Ainda mais premente que as questões sobre a cobertura, é a possibilidade de que no atual ritmo de investimentos, a Clearwire poderá queimar seu caixa em 2011, afirma Steve Clement, analista do Pacific Crest Securities, banco de investimentos em tecnologia.
 
A Clearwire poderá precisar de mais US$ 3,8 bilhões para atingir a meta de construir uma rede que cobrirá 270 milhões de pessoas, diz Clement.
 
Depois, há a aposta da Clearwire no WiMax. Cada vez mais, os analistas veem a tecnologia apoiada pela AT&T e pela Verizon, chamada LTE (Long Term Evolution), como o padrão do setor.
 
Isso poderá limitar o número de novos dispositivos atraentes que a Clearwire e seus parceiros de revenda poderão oferecer aos clientes, e em última instância, forçar Morrow a converter a rede para LTE, ao custo de centenas de milhões de dólares. “É quase certo que a Clearwire mudará para a LTE em 24 a 36 meses”, diz o consultor Sharma.
 
Embora nunca tenha sido lucrativa, a Clearwire tem cerca de 1 milhão de assinantes, duas vezes o volume de um ano atrás. Ela conseguiu 283 mil novos assinantes no primeiro trimestre, comparado aos 113 mil do trimestre anterior. “Eles estão anunciando um bom crescimento de assinantes, mas esse crescimento ocorre a partir de uma base muito pequena”, diz Jeff Belk, um consultor de San Diego que já foi executivo da Qualcomm.
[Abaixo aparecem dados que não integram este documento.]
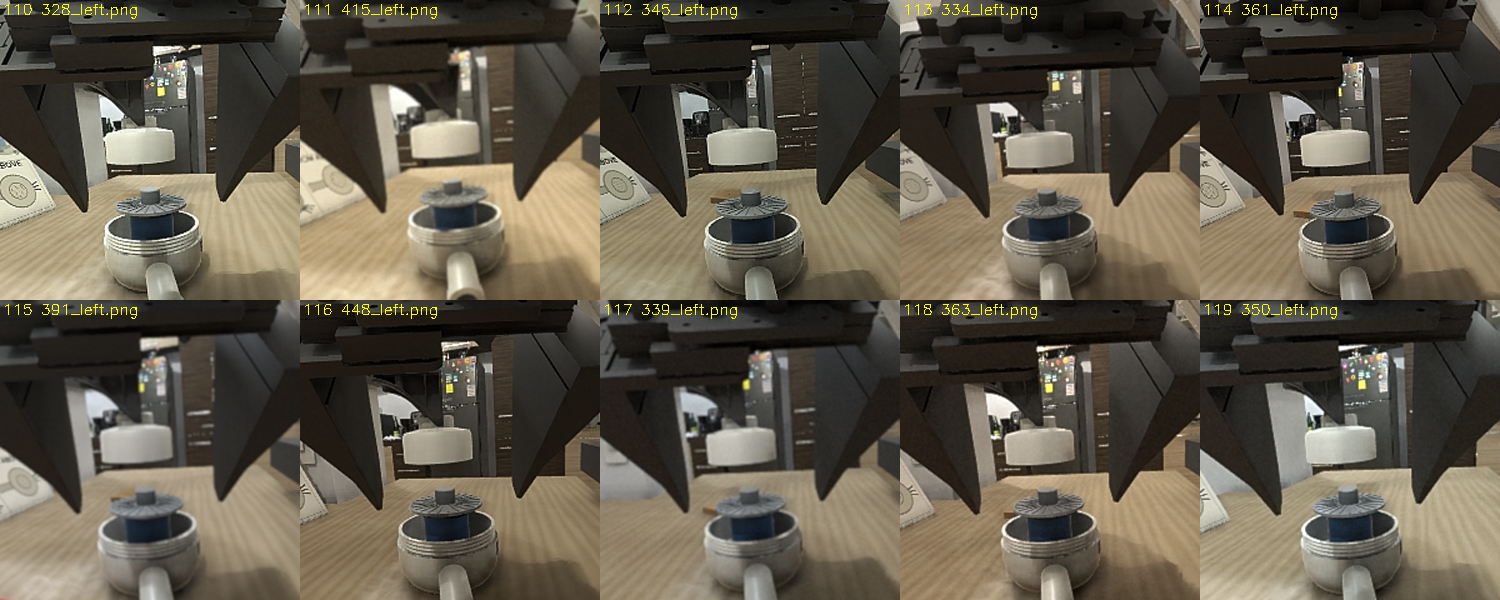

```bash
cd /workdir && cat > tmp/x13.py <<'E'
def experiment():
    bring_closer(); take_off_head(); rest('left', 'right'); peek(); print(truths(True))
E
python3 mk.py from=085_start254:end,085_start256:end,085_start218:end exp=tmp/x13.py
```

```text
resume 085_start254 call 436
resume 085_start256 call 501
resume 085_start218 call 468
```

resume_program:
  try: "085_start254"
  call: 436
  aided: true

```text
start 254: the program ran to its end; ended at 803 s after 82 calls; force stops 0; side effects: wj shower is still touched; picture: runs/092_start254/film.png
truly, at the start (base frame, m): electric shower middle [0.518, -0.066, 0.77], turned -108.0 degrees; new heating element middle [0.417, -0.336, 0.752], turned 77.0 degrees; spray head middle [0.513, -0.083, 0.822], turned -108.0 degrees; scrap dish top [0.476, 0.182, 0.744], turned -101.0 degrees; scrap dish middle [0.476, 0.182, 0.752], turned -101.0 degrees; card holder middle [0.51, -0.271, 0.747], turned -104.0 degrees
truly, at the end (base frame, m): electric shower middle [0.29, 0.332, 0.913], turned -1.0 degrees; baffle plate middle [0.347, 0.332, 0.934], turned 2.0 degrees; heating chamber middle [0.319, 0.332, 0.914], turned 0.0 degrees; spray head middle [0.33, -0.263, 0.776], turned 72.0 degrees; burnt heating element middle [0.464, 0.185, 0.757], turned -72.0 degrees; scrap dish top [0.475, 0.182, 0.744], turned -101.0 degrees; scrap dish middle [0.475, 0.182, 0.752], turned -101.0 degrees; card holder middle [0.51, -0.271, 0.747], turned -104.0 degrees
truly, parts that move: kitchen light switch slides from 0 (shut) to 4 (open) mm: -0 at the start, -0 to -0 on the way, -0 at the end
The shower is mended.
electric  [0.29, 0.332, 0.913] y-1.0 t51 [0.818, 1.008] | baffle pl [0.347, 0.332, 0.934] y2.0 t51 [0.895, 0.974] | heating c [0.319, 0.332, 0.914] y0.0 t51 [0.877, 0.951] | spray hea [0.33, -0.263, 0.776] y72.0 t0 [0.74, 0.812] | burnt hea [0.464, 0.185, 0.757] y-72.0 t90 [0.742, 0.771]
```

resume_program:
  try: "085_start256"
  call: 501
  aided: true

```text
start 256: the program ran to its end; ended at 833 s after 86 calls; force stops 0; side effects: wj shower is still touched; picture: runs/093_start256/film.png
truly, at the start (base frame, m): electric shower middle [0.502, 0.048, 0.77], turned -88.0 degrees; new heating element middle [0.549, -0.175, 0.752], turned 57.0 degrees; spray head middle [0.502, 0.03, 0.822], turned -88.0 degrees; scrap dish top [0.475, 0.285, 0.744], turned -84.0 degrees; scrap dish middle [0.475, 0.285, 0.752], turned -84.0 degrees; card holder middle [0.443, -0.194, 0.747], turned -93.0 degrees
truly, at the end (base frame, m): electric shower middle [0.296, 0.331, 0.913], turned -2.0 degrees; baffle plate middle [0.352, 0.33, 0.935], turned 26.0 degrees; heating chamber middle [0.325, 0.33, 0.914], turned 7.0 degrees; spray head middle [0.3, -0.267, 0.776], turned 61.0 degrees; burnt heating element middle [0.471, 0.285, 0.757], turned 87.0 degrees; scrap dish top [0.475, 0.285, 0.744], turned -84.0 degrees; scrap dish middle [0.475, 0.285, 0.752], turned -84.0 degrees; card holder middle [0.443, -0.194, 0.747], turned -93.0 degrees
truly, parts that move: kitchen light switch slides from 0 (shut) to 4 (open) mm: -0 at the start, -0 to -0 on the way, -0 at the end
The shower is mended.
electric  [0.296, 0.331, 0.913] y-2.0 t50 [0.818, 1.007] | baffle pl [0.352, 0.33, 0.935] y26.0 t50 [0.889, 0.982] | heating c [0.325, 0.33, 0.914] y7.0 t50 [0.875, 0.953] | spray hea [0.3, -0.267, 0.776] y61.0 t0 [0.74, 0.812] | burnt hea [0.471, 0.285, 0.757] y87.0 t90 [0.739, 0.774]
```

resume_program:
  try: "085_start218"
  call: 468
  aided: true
Em comparação, a Verizon Wireless tem 93 milhões de clientes e vai tentar converter todos eles para a seu serviço 4G.
 
A corrida pelo 4G está agitada, mas a Clearwire poderá contar com suas posições de espectro nobre para continuar valiosa mesmo que seus esforços no varejo fracassem.
 
Por exemplo, as companhias de produtos eletrônicos de consumo vêm demonstrando interesse em incluir o serviço da Clearwire em aparelhos como os computadores tablet, diz Morrow.
 
“Ter muito espectro é uma coisa extremamente valiosa quando você pensa no crescimento exponencial das necessidades por dados da banda larga móvel”, diz Sriram Viswanathan, um vice-presidente da Intel e gerente-geral de seu programa WiMax. “Qualquer uma que tenha mais espectro estará numa posição muito melhor.” Ou conforme diz Belk: “Você nunca é rico demais, magro demais ou tem espectro demais.”